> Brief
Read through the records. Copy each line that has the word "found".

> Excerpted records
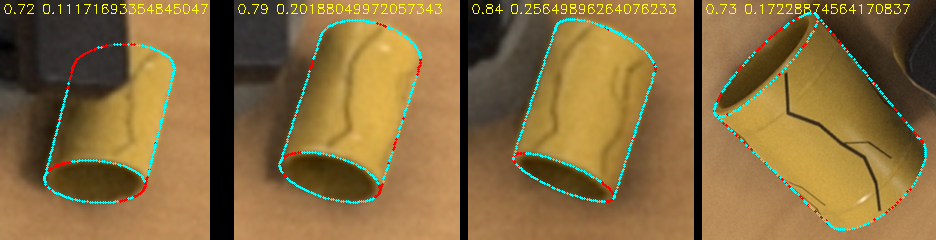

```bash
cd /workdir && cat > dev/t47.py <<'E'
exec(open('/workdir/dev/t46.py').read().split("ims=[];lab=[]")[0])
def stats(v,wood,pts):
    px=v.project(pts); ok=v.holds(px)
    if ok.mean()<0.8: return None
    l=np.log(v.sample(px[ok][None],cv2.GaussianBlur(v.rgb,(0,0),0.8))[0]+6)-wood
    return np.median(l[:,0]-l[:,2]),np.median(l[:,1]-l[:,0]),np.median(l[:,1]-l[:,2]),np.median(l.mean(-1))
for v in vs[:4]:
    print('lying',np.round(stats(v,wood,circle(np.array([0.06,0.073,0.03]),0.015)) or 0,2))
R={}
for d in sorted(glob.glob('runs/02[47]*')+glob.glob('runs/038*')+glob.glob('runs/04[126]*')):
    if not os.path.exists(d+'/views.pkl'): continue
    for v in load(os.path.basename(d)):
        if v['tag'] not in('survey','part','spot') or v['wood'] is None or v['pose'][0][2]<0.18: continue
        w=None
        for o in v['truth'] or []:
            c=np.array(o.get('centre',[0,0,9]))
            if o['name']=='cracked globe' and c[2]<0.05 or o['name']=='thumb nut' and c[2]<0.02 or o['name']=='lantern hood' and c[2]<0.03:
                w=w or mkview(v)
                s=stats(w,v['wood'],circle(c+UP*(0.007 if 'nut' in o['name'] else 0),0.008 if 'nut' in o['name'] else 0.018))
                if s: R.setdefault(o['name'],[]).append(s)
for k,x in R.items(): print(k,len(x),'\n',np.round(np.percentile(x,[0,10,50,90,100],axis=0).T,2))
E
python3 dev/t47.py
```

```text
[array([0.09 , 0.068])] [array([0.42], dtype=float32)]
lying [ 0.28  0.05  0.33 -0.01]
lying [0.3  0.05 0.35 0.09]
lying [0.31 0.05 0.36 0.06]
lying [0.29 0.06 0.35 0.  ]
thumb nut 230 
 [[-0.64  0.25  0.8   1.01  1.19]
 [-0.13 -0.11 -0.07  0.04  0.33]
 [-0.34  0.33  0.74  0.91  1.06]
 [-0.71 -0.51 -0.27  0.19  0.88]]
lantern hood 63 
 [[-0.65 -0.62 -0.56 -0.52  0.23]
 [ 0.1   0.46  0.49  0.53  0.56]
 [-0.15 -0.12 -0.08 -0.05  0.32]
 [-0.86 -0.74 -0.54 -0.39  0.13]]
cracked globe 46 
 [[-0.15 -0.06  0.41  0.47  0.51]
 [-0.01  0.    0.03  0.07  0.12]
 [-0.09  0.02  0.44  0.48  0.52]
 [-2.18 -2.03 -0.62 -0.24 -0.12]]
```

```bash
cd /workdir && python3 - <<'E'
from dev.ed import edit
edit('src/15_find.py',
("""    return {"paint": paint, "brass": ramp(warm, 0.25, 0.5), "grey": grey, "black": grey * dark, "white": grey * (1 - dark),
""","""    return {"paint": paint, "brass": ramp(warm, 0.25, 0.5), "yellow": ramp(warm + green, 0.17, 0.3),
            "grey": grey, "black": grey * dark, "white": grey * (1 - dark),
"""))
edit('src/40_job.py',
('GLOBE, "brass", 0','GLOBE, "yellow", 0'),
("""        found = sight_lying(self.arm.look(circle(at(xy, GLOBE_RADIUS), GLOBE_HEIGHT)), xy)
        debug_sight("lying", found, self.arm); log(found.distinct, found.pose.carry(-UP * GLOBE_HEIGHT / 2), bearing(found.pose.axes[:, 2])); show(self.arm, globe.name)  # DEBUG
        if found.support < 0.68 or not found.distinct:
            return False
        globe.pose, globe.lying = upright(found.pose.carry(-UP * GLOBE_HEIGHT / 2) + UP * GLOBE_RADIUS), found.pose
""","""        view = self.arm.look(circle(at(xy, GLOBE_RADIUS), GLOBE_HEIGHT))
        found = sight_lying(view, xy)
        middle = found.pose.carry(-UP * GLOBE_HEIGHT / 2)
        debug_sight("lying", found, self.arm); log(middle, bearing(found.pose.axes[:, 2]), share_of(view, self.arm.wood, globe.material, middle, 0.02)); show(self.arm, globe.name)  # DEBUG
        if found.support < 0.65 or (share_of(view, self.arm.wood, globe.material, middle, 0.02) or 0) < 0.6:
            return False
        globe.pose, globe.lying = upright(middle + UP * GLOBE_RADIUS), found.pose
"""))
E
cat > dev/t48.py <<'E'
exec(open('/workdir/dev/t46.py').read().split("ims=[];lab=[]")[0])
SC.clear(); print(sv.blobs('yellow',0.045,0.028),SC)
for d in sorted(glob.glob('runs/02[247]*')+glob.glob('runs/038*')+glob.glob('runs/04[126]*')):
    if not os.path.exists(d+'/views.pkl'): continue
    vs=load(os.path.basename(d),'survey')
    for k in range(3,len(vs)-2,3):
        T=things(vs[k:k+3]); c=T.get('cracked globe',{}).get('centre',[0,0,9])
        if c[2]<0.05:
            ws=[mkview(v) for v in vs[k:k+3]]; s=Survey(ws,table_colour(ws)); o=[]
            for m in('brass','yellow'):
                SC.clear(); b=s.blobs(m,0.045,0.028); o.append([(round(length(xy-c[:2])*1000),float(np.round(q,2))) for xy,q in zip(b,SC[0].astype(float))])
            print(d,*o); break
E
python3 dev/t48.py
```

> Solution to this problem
("""        found = sight_lying(self.arm.look(circle(at(xy, GLOBE_RADIUS), GLOBE_HEIGHT)), xy)
        debug_sight("lying", found, self.arm); log(found.distinct, found.pose.carry(-UP * GLOBE_HEIGHT / 2), bearing(found.pose.axes[:, 2])); show(self.arm, globe.name)  # DEBUG
        if found.support < 0.68 or not found.distinct:
        globe.pose, globe.lying = upright(found.pose.carry(-UP * GLOBE_HEIGHT / 2) + UP * GLOBE_RADIUS), found.pose
        found = sight_lying(view, xy)
        middle = found.pose.carry(-UP * GLOBE_HEIGHT / 2)
        debug_sight("lying", found, self.arm); log(middle, bearing(found.pose.axes[:, 2]), share_of(view, self.arm.wood, globe.material, middle, 0.02)); show(self.arm, globe.name)  # DEBUG
        if found.support < 0.65 or (share_of(view, self.arm.wood, globe.material, middle, 0.02) or 0) < 0.6:
        globe.pose, globe.lying = upright(middle + UP * GLOBE_RADIUS), found.pose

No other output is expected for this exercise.